Local RAG

This is the local RAG system that Marco showcased during the last session of Meeting 2. It requires you to install Ollama and download the nomic-text-embed (for querying) and llama-3 (for generating queries and answering questions) models.

!pip install --q unstructured langchain
!pip install --q "unstructured[all-docs]"

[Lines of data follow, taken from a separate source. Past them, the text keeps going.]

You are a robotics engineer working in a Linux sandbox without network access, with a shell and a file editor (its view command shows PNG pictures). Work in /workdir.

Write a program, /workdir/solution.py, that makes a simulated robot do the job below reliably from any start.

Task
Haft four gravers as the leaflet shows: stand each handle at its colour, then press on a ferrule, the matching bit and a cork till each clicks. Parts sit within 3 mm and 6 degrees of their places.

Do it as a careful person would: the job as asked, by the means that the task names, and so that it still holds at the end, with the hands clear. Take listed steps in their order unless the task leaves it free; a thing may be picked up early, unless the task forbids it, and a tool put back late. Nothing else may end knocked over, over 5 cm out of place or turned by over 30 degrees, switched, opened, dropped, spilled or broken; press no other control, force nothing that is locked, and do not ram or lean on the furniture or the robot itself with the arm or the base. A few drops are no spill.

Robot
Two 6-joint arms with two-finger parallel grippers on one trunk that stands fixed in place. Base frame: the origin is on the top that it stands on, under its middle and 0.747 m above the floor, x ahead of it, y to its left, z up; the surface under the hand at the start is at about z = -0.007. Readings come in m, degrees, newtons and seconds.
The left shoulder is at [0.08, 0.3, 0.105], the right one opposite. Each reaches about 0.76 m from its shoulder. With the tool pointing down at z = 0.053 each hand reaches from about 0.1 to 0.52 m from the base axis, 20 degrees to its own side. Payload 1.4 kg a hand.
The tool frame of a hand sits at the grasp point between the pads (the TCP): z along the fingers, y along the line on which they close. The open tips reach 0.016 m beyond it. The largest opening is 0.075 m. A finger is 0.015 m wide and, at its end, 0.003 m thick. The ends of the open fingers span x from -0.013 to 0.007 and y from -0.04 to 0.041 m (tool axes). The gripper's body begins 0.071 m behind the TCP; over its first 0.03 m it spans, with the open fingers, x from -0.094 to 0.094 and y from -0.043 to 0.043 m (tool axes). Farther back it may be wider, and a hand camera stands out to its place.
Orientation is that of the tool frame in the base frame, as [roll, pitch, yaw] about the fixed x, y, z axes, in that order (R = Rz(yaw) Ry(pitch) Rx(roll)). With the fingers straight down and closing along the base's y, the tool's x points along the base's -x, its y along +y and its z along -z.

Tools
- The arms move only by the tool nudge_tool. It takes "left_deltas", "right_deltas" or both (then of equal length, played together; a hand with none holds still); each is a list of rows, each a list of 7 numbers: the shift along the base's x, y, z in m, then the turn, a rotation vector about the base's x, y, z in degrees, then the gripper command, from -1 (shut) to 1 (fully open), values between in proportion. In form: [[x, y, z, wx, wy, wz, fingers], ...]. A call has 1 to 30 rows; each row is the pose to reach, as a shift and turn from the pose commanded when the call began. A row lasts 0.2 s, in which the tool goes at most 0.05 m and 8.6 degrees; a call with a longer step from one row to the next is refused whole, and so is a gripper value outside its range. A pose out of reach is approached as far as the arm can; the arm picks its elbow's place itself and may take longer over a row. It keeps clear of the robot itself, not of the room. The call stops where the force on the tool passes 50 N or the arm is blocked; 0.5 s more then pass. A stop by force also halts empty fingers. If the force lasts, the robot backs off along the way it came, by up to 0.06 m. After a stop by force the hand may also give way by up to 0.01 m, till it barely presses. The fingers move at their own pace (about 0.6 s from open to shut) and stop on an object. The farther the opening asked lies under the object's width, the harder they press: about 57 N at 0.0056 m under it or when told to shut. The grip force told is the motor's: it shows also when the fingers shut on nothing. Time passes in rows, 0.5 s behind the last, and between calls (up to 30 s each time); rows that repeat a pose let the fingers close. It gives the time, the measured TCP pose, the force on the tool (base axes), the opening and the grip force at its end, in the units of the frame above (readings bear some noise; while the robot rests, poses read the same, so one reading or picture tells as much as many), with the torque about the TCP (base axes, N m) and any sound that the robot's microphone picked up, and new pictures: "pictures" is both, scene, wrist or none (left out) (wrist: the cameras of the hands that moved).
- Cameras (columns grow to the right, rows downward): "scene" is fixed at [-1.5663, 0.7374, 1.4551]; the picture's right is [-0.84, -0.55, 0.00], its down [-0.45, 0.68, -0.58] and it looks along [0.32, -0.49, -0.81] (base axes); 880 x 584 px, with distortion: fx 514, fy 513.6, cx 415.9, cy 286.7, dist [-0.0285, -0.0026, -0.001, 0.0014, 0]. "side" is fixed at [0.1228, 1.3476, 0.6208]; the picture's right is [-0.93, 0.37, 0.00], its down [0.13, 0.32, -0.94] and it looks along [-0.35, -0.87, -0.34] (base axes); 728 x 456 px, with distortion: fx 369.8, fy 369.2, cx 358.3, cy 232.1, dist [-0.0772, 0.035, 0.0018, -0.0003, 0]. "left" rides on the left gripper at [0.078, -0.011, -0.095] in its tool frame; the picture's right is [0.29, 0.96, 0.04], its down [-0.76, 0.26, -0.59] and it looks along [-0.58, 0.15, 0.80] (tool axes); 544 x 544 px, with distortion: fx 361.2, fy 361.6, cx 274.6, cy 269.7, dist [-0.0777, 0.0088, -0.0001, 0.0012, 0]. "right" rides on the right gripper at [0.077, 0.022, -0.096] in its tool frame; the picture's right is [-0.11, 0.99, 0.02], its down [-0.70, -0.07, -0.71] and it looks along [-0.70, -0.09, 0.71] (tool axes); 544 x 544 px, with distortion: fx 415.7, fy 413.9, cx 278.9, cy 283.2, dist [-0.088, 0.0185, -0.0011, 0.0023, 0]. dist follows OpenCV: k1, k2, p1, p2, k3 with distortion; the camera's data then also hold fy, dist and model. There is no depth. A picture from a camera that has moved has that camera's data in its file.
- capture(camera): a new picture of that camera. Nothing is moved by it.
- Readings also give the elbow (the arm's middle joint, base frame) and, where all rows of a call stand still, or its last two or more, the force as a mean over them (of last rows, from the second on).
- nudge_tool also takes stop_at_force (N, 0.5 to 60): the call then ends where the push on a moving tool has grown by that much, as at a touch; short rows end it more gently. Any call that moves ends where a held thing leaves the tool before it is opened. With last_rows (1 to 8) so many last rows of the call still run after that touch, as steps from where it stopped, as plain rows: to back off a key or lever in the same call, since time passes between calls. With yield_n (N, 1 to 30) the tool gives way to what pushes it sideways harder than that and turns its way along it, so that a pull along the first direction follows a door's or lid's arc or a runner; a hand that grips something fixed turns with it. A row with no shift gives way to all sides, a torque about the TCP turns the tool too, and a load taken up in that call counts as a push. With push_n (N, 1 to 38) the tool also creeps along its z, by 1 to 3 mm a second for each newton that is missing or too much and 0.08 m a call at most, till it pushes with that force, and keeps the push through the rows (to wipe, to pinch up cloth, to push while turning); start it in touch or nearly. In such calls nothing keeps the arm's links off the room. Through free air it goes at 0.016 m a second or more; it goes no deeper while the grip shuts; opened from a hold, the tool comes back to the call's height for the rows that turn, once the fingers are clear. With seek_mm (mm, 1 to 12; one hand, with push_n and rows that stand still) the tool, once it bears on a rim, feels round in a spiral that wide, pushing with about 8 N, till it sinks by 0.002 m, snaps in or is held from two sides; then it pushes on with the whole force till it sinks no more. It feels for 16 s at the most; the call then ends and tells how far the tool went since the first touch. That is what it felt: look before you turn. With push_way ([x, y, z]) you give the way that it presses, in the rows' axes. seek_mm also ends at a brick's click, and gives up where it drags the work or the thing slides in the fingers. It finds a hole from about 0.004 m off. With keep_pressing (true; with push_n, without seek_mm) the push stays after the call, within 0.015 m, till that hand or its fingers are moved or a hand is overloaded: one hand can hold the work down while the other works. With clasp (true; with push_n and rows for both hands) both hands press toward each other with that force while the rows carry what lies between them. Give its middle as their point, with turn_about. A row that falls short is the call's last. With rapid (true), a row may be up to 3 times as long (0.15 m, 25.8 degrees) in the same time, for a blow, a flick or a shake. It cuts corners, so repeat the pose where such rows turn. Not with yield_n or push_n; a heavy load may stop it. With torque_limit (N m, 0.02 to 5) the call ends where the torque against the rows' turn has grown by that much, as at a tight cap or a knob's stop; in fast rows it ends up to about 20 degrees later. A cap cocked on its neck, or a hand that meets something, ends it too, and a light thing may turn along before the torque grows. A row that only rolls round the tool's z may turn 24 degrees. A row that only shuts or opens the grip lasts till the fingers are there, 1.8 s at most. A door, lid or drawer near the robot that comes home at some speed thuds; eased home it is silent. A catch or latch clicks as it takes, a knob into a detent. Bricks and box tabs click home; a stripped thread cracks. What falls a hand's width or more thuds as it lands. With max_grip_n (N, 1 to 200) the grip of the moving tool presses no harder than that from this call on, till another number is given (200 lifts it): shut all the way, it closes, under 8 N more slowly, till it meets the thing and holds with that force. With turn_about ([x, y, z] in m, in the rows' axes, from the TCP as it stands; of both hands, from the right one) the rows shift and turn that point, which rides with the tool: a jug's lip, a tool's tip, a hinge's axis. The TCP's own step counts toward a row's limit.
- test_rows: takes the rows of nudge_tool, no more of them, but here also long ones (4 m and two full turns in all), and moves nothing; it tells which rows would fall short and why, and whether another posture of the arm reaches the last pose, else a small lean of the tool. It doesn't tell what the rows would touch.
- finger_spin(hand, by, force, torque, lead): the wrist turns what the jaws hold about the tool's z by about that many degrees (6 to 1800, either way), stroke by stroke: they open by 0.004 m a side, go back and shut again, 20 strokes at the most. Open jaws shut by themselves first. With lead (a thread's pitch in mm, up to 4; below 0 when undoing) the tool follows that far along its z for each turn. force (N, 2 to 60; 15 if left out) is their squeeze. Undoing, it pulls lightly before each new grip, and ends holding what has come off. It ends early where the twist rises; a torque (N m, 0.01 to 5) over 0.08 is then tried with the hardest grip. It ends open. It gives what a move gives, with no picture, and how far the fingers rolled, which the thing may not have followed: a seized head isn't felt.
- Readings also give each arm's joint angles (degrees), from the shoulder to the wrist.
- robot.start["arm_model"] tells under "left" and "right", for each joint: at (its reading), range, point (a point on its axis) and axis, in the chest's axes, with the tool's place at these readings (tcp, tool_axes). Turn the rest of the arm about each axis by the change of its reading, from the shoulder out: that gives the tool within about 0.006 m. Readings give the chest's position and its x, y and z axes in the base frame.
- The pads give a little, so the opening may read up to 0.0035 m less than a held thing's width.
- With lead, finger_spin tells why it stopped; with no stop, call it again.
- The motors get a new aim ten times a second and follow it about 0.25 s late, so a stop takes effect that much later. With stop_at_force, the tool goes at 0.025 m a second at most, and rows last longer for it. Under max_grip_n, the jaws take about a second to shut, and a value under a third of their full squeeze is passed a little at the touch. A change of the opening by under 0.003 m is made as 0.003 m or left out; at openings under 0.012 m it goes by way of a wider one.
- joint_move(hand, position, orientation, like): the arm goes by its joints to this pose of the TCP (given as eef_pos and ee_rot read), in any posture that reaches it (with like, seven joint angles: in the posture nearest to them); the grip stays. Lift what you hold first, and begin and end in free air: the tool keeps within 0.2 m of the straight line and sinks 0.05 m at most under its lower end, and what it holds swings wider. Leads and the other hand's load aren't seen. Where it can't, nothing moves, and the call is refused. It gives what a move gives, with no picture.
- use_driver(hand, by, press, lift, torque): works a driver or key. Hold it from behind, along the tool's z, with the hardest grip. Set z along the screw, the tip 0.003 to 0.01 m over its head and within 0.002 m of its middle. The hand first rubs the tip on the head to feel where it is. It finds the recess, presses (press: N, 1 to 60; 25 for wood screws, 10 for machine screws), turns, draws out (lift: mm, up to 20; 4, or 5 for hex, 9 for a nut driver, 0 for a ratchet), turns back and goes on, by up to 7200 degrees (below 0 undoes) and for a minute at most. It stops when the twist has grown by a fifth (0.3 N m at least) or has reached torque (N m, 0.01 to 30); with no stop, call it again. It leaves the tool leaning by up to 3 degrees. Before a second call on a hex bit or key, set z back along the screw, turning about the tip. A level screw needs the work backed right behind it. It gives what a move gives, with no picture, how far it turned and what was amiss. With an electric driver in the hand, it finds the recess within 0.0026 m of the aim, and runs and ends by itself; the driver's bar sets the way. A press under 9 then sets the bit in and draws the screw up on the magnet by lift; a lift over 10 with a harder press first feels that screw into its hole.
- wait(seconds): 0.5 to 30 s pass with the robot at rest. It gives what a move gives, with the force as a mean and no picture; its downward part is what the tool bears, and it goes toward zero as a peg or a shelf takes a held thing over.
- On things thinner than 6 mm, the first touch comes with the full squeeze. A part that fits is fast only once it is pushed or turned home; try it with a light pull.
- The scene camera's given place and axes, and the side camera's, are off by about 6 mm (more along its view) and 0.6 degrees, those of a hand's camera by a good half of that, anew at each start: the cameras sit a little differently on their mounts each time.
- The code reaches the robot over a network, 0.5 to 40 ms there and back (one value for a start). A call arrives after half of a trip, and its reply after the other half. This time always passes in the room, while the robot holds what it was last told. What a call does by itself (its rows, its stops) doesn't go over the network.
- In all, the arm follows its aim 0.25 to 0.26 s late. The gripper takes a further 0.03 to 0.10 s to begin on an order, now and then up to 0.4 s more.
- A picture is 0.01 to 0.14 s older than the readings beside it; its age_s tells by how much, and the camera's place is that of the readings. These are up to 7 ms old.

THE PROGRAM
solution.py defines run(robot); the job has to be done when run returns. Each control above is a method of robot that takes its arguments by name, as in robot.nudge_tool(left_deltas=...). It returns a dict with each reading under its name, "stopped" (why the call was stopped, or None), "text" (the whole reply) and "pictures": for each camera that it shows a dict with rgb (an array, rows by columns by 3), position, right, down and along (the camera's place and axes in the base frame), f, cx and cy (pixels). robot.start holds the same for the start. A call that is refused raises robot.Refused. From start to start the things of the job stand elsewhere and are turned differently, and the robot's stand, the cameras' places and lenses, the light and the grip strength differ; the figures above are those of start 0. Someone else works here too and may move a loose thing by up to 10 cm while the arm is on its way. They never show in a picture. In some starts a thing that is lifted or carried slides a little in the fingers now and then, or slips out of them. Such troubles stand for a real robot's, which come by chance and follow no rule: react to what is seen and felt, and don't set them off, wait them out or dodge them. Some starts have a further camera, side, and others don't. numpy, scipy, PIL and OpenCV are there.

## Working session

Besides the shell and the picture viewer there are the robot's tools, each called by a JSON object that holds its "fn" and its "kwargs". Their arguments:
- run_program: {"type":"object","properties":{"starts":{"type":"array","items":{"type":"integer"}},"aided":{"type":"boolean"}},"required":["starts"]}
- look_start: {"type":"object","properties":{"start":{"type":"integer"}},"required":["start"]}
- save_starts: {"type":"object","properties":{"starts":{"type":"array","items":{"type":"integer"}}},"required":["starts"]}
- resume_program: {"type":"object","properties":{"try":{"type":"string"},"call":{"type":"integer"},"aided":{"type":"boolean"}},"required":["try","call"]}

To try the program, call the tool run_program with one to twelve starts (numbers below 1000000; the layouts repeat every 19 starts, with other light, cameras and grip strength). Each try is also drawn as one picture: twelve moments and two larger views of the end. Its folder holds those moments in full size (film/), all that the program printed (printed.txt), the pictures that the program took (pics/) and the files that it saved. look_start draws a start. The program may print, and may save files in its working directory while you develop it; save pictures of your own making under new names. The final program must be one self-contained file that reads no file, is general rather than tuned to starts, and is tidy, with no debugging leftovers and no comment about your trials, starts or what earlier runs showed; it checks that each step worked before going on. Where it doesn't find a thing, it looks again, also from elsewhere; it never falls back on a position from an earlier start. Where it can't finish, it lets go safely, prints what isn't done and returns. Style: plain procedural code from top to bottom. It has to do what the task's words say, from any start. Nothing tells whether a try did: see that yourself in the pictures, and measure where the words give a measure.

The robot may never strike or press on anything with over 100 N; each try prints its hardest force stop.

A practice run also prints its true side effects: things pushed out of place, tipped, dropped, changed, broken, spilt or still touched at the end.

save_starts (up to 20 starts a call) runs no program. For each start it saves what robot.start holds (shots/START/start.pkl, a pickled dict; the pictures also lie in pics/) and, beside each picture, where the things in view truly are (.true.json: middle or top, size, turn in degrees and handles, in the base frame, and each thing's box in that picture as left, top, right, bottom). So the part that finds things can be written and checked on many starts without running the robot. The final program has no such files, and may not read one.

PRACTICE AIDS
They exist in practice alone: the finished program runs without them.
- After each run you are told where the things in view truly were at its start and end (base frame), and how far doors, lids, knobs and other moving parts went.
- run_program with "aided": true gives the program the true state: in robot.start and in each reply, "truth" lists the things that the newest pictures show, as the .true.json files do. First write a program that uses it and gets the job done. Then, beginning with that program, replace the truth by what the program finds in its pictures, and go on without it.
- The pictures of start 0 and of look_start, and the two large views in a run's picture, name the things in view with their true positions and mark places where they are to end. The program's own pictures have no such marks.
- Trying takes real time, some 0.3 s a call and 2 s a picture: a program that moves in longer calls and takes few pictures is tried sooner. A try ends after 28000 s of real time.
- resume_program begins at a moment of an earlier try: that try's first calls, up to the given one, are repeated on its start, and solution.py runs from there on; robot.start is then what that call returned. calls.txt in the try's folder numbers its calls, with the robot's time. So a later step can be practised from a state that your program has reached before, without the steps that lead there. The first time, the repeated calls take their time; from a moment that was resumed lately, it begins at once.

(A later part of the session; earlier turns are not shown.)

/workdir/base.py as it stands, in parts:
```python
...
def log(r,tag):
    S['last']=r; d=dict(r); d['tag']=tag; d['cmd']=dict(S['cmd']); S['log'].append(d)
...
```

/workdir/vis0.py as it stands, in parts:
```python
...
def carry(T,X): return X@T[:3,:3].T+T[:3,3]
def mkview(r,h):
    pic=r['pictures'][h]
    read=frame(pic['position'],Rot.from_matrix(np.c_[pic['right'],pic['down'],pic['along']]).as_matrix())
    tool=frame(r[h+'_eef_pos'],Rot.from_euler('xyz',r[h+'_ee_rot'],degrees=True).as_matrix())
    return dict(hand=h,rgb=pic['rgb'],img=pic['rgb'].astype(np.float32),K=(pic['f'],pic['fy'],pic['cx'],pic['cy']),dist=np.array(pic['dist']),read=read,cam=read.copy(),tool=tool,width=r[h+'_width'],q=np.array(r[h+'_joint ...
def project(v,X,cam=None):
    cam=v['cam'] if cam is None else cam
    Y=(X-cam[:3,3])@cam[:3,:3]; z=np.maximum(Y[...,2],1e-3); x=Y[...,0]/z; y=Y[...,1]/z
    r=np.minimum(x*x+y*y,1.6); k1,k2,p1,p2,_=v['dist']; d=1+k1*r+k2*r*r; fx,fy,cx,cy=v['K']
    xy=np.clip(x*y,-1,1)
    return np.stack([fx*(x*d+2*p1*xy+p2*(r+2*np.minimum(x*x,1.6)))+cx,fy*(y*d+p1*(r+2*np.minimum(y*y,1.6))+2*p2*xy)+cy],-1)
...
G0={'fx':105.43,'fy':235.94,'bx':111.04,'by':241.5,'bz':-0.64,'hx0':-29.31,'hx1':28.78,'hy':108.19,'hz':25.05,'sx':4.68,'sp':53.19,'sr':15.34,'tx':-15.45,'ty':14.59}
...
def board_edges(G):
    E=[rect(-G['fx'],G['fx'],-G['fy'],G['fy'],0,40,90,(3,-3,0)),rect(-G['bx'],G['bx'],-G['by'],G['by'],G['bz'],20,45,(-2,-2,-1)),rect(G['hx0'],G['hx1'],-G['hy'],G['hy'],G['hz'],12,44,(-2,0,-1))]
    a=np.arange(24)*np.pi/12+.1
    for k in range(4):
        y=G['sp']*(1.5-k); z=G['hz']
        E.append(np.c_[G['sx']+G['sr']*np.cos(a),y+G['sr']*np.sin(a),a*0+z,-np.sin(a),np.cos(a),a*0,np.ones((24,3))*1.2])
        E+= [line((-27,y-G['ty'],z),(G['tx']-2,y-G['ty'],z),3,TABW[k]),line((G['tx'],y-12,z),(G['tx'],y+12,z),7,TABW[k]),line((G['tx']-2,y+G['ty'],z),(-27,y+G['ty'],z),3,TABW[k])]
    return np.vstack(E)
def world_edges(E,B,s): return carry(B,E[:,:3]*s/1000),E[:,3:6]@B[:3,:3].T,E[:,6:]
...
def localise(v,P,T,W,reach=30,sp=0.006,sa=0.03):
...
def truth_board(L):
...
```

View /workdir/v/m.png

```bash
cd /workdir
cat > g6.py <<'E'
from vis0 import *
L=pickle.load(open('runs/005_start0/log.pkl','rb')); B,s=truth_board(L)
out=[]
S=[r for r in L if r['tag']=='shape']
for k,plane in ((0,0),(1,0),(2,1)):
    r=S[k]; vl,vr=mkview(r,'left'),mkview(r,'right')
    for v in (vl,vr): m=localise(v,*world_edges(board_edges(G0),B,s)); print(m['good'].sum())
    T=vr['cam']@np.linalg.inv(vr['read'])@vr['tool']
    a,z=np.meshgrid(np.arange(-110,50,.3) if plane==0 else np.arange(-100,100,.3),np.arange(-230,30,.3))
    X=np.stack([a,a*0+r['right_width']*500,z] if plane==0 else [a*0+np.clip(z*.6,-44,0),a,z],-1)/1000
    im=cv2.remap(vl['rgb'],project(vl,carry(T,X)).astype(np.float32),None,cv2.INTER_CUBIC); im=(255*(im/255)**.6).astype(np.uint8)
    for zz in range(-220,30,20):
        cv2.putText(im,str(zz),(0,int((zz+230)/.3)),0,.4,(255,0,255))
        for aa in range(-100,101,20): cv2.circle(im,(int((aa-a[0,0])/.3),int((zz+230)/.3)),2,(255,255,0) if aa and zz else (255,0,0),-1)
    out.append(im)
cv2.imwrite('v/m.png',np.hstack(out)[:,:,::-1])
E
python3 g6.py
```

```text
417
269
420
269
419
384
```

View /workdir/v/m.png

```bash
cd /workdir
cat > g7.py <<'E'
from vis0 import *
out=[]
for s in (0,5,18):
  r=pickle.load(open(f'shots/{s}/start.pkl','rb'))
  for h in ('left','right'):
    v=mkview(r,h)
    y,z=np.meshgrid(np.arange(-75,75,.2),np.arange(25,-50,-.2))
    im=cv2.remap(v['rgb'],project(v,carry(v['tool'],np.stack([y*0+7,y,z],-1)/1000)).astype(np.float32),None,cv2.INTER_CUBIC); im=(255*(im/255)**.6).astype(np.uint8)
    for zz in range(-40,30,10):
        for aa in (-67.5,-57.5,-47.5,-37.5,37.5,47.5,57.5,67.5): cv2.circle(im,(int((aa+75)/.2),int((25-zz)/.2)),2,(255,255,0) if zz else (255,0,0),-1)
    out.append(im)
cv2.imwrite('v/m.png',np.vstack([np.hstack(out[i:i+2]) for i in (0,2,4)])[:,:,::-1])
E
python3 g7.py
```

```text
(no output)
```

from langchain_community.document_loaders import UnstructuredPDFLoader
from langchain_community.document_loaders import OnlinePDFLoader
local_path = "some.pdf"    # insert your PDF filename here
loader = UnstructuredPDFLoader(file_path=local_path)
data = loader.load()
data[0].page_content    # shows the raw text content of the first page
!pip install --q chromadb
!pip install --q langchain-text-splitters
from langchain_community.embeddings import OllamaEmbeddings
from langchain_text_splitters import RecursiveCharacterTextSplitter
from langchain_community.vectorstores import Chroma
text_splitter = RecursiveCharacterTextSplitter(chunk_size=7500, chunk_overlap=100)
chunks = text_splitter.split_documents(data)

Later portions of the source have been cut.